А в третьей эпохе, когда моя подруга- товарищ по пьесе- потребовала тащить ее сумку из школы, я нагрубила ей, я отказала ей, а потом в пьесе, как в сказке сразу случилось пионерское собрание, и я убедительно выступила, как на настоящем собрании, заявив о том, что в нашей, советской эпохе никто никого не эксплуатирует, все друг другу помогают, никто никого никогда не обижает, потому наша жизнь так прекрасна и так безоблачна. А она, мол, подруга моя, работает на врагов. Последнюю фразу я уже от себя добавила. Сказала, что таким нет места в нашем пионерском отряде.
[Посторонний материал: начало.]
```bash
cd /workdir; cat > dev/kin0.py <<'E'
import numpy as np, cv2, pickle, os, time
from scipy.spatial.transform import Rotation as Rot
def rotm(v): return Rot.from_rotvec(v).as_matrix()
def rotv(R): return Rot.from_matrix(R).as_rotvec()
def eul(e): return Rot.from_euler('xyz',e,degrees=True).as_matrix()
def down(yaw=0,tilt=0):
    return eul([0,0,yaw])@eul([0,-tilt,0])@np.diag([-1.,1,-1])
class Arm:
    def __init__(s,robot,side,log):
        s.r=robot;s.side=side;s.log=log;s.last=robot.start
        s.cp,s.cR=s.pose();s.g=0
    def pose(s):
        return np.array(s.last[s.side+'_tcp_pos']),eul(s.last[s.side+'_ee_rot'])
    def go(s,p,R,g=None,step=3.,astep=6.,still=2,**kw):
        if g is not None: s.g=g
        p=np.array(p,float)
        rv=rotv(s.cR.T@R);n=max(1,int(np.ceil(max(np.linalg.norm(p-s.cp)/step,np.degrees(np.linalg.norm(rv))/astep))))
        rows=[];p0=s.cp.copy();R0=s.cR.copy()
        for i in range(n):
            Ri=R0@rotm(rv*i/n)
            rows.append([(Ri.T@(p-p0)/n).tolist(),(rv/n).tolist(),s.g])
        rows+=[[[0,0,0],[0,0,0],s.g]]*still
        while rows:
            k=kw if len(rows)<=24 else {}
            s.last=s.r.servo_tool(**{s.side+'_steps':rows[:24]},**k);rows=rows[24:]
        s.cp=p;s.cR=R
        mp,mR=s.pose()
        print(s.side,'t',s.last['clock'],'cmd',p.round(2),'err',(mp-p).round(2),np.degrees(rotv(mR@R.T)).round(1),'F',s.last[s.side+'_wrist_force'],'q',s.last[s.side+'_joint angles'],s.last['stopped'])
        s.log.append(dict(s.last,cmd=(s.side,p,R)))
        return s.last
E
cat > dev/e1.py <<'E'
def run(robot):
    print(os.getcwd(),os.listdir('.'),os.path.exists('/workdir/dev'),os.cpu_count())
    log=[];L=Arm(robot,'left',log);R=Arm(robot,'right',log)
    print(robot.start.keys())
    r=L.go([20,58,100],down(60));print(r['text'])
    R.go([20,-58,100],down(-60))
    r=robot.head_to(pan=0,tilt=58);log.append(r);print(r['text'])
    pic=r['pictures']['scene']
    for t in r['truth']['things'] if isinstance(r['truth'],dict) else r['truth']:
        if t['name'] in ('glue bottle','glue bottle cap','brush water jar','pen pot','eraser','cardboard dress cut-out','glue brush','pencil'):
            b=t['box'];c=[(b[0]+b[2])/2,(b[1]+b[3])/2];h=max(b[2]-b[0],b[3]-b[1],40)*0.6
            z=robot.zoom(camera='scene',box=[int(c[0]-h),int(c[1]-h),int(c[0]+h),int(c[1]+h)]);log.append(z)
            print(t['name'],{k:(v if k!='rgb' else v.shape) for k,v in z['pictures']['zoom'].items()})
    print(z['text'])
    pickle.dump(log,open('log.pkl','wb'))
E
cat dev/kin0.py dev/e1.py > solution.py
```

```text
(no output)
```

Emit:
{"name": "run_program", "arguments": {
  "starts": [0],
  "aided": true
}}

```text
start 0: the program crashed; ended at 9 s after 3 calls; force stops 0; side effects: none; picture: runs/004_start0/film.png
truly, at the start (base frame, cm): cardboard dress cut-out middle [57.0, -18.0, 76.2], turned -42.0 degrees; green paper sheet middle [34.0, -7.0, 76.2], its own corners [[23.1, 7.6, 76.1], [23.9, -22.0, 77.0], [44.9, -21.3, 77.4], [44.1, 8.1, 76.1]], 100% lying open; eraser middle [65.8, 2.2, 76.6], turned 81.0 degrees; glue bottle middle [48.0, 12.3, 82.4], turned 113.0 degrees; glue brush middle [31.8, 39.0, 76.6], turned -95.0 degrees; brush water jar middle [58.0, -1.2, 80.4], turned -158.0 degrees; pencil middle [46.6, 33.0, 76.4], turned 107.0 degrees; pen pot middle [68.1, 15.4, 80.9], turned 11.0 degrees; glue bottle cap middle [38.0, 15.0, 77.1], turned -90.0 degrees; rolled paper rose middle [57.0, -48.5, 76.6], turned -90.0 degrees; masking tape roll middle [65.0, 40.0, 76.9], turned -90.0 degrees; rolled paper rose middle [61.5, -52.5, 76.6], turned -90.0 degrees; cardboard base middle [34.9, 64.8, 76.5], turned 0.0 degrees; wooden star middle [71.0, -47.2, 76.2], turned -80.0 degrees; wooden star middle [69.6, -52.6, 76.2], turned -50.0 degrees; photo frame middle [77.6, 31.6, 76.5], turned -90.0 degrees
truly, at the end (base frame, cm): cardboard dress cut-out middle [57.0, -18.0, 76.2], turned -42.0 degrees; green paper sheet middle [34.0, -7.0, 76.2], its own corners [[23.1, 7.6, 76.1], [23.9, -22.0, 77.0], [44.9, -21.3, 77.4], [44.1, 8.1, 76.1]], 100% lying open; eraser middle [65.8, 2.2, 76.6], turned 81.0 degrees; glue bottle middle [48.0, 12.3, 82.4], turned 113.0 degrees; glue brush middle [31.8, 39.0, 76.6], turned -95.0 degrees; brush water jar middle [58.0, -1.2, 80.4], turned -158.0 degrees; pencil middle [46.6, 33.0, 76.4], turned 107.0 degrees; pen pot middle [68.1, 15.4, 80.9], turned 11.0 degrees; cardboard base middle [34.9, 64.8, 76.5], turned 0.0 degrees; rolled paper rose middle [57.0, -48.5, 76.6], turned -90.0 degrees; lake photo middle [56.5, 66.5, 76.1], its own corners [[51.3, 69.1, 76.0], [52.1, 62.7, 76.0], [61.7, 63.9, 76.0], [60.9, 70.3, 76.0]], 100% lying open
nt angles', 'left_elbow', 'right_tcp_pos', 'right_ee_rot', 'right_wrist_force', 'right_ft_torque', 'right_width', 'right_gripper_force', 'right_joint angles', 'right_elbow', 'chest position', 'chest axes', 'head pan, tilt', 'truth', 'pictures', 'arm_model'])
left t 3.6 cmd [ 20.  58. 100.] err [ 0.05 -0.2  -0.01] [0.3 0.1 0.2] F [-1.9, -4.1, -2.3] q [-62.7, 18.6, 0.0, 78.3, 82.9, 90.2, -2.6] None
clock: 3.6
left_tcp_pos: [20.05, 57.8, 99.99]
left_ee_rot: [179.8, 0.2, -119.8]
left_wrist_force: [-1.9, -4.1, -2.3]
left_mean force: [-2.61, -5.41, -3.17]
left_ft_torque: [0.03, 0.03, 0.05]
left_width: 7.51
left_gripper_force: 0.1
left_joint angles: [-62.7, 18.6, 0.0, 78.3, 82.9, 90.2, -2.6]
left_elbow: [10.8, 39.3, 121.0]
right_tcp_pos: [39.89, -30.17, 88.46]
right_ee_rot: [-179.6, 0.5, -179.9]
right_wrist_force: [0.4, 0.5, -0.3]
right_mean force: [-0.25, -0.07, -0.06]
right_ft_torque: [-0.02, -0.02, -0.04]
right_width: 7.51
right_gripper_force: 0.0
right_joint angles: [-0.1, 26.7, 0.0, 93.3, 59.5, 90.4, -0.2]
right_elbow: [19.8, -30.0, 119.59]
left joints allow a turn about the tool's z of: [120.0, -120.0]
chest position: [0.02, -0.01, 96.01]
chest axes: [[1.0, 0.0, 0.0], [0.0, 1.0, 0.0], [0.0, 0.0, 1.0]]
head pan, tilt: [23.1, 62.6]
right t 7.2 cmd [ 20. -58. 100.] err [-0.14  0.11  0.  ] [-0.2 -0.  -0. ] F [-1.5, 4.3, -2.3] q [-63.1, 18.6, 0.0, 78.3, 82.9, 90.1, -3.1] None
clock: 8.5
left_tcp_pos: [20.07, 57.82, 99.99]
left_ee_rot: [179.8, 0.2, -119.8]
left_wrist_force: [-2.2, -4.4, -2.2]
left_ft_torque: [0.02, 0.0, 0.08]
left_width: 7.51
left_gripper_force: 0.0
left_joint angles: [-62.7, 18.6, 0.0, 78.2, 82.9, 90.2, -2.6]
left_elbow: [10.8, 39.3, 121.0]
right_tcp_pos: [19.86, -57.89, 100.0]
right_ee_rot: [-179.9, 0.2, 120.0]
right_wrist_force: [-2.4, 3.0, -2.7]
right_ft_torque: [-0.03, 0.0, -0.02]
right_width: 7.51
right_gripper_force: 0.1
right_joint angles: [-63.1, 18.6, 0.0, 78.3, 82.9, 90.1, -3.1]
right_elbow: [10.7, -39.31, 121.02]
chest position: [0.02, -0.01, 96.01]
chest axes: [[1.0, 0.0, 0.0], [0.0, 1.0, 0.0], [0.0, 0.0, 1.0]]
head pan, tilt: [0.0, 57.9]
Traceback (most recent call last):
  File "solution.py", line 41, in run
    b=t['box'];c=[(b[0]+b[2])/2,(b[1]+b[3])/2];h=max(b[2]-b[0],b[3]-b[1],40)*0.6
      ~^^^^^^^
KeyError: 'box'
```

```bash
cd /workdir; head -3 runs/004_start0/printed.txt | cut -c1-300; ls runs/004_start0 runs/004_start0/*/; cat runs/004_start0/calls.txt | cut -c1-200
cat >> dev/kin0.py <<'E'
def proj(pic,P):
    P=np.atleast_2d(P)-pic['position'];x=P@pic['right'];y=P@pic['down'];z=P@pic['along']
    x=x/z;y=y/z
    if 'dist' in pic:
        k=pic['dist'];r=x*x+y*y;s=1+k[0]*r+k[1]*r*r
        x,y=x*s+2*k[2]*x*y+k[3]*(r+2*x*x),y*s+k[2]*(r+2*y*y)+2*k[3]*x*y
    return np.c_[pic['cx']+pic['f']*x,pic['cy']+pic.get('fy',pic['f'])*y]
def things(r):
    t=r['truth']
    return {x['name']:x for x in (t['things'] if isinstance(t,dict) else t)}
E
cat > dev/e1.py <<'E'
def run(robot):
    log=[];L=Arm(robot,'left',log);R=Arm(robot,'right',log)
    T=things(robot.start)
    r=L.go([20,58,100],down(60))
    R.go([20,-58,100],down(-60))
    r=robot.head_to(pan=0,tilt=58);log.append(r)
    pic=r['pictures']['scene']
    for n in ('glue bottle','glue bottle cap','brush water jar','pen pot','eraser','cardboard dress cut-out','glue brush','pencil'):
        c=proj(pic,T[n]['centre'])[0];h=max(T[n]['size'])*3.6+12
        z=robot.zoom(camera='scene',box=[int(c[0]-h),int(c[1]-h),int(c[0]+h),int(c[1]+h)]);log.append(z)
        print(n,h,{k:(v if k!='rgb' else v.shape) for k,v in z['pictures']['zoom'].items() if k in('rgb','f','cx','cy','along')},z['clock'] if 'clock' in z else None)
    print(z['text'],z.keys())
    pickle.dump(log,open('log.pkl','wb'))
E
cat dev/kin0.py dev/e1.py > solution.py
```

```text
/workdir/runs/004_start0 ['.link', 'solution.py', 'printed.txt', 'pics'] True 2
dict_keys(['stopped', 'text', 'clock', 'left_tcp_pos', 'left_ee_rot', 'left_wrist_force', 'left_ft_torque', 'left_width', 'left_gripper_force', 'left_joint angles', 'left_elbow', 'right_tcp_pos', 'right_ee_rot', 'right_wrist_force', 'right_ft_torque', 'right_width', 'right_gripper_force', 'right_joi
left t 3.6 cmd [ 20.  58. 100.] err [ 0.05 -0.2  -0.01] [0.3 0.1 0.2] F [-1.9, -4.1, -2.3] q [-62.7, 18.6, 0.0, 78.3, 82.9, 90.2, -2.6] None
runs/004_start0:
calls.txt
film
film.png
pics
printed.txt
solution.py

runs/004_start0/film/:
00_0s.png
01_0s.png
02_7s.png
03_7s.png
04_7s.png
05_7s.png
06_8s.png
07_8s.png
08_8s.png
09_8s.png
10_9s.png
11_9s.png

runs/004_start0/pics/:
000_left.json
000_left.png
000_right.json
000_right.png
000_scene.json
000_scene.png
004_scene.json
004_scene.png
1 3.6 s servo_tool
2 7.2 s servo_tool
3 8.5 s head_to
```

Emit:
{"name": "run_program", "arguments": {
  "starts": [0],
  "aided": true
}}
Ребята в зале хлопают, кричат: "браво, бис, еще, еще поддай этой барыне, Верка!". Я раскланиваюсь, а думы невеселые в голове крутятся, под веселый гомон, только не разберусь - от пьесы или от жизни. Пьеса-то плохая, просто безвкусная, даже отвратительная. Но ребята хлопают, а мне жалко мою подружку, зачем я ее подстрекала? Что-то не так я делала, и не нужны мне аплодисменты. Мне нужен папа, которого могут посадить в тюрьму, а он никогда не эксплуатировал, наоборот, он всегда добрый, приветливый, мягкий со всеми. Какой же он эксплуататор или враг, он - думающий, страдающий человек. Это он научил меня - думать. И любить стихи. Если бы он не приехал на Кавказ, меня бы не было! Если бы он не выхватил меня из гроба, меня бы не было! Это же счастье, что есть папа! Он мне стихи сочинил, мой папа, там есть строчки:
Наступает рассвет, и рассеялась мгла
То спустилась небесная эра;
Из нее поднялась, и вернуться смогла
Ты - моя возрожденная Вера.
А бабушка говорит:
-Всех забирают, кто был офицером, хотя они сейчас и за советскую власть. И папа твой - за советскую, он даже был одно время в Красной армии в гражданскую, а потом, после войны его братьев - дядю Мишу, дядю Петю, дядю Васю, дядю Колю - всех забрали, вот он и боится. А дедушка твой, по своему высокому чину не воевал в гражданскую за красных, но и за белых воевать отказался. А бывшие дедушкины солдаты ничего про эту дедушкину правду не знали. Они стали красноармейцами. Однажды на Невском бросили его под трамвайные колеса со словами: "Ах ты, царская сволочь, ты еще живешь?" А мама папина была тут же с ним, она не выдержала, заболела и скоропостижно скончалась, Костя сказывал - от этого. А твои тетки все это тоже сразу узнали, но, слава Богу, не умерли тогда. Вот ты у них и поживаешь, когда в Ленинграде.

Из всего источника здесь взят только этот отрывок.